Col. Iliya Shabalkin, spokesman for the Russian military’s anti-terrorism operation in the northern Caucasus, told the Los Angeles Times: “I can’t say today whether those were their real names or their real documents. We’re checking it out.”

Meanwhile, Chechen election officials worked Monday to build public confidence in the weekend balloting as one candidate filed a fraud complaint and questioned the reported 85% turnout.

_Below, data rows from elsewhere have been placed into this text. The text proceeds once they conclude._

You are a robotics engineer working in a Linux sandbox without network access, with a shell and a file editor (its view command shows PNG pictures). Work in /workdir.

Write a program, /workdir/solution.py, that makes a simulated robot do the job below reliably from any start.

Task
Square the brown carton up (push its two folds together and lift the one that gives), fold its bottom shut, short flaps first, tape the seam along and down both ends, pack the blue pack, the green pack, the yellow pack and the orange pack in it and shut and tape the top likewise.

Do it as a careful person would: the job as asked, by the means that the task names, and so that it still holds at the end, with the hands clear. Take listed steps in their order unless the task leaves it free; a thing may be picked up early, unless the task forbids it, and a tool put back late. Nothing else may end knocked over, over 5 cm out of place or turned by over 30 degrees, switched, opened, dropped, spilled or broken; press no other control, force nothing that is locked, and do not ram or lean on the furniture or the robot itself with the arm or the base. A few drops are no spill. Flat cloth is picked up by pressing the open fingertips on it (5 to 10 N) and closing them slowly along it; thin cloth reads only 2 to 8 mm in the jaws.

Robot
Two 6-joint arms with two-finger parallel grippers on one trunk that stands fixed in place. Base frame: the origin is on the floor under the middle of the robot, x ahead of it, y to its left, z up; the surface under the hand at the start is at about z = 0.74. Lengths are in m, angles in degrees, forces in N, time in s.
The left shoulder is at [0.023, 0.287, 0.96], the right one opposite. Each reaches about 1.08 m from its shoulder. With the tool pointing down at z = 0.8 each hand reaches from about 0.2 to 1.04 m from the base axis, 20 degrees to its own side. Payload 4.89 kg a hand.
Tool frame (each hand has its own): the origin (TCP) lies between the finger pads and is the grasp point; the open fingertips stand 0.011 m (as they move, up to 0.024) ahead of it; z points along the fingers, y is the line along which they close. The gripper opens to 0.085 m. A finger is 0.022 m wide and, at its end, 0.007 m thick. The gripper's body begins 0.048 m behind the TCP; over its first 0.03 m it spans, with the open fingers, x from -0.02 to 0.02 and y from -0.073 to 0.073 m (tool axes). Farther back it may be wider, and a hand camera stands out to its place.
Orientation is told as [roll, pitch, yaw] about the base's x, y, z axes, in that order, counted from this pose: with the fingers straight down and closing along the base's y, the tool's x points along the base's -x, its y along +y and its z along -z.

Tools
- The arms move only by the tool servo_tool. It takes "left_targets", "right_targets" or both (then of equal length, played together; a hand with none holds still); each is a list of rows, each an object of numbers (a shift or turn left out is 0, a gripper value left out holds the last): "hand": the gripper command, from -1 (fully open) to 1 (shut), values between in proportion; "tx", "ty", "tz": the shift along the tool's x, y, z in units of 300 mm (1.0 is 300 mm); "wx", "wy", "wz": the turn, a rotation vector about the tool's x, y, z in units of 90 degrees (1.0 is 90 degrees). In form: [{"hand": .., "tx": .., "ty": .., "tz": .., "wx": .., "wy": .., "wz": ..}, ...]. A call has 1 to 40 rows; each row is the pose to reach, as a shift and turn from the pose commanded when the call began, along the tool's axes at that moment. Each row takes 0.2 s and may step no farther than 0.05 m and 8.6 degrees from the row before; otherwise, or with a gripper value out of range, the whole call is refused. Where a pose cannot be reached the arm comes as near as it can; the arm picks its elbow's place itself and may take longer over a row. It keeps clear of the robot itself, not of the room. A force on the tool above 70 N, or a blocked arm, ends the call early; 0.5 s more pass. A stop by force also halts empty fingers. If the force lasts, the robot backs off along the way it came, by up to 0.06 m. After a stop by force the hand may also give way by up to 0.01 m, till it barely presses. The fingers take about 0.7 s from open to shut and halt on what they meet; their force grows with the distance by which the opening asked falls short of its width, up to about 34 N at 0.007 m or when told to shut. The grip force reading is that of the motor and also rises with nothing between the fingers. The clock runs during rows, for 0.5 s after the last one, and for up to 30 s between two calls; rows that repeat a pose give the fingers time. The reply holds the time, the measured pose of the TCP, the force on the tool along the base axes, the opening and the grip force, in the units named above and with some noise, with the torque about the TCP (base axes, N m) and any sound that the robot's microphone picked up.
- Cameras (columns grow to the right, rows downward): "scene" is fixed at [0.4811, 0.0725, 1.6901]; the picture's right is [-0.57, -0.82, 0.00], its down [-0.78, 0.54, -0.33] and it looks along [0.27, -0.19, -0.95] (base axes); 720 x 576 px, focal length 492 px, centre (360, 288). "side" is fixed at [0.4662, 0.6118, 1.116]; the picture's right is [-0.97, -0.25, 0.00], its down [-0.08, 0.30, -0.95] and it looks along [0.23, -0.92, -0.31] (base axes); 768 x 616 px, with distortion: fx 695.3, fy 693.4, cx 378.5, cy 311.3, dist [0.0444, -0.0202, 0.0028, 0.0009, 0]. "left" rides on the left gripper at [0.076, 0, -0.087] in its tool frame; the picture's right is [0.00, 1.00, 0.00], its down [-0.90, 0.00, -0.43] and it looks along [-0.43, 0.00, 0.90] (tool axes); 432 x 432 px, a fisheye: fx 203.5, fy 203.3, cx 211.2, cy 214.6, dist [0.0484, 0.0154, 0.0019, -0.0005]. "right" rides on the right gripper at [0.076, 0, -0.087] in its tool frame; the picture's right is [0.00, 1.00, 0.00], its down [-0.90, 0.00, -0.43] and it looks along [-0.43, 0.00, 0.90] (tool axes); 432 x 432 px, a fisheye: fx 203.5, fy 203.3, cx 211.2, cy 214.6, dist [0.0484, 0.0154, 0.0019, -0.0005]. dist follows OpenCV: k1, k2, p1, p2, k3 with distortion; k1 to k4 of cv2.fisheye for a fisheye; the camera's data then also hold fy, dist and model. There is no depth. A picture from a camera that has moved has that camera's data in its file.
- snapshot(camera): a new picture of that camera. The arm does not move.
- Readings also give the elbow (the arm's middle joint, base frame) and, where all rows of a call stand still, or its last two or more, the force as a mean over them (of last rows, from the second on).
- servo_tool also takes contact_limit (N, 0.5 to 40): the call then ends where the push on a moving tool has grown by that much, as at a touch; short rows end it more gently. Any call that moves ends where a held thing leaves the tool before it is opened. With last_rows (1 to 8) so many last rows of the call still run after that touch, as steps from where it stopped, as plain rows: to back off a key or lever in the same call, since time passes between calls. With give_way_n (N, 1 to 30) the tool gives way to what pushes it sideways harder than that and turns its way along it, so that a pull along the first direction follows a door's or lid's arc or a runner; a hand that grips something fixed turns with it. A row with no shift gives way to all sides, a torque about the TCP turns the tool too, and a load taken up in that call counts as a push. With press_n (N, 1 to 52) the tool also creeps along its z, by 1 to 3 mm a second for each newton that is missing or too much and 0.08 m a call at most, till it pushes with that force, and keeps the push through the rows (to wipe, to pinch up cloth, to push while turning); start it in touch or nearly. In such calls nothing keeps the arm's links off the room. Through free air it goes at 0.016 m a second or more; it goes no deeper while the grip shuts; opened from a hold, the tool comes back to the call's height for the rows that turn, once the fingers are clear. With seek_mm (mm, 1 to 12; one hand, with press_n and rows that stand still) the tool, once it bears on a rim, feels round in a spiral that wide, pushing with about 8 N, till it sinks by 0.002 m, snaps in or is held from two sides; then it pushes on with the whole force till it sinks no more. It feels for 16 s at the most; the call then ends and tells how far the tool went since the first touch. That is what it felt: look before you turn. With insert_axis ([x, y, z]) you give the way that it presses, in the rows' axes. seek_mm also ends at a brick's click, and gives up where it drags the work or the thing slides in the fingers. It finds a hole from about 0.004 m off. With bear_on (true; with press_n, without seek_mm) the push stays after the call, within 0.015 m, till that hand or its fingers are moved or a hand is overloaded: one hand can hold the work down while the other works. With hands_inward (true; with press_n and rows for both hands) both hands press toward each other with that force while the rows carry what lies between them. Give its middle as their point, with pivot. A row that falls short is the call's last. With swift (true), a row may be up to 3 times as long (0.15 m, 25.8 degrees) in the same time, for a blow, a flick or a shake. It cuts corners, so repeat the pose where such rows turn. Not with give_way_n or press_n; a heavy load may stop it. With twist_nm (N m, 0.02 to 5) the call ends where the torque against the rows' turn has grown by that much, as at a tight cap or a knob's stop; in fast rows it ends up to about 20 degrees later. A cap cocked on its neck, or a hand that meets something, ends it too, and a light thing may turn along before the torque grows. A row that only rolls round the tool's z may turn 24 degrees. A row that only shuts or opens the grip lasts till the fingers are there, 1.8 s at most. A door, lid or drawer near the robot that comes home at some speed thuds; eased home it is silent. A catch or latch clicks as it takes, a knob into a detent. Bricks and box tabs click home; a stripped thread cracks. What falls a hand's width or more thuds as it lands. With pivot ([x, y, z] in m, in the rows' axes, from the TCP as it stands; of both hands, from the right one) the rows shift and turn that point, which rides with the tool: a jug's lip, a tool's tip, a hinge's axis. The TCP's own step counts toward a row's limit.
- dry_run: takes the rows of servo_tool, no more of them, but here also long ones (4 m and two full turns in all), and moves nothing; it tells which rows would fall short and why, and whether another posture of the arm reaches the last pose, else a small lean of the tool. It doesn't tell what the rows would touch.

On Sunday, streets and many polling stations in the capital were empty as residents hid indoors or fled to villages, fearing violence.

“The ballots cast for Alkhanov, and especially the figures of the turnout, are so ridiculously absurd that everyone in the republic understands what happened,” said Abdulla Bugayev, a well-known politician who was credited with only 4% of the vote.

Bugayev’s campaign filed a complaint with the prosecutor’s office alleging that a ballot box was stuffed with premarked ballots in at least one district 10 miles outside Grozny.

Representatives of the Moscow Helsinki Group, a human rights organization, said they watched the arrival at polling stations of official election observers from the Commonwealth of Independent States (an alliance of former Soviet republics), the Arab League, the Russian parliament and the Organization of the Islamic Conference, all of whom praised the conduct of the election.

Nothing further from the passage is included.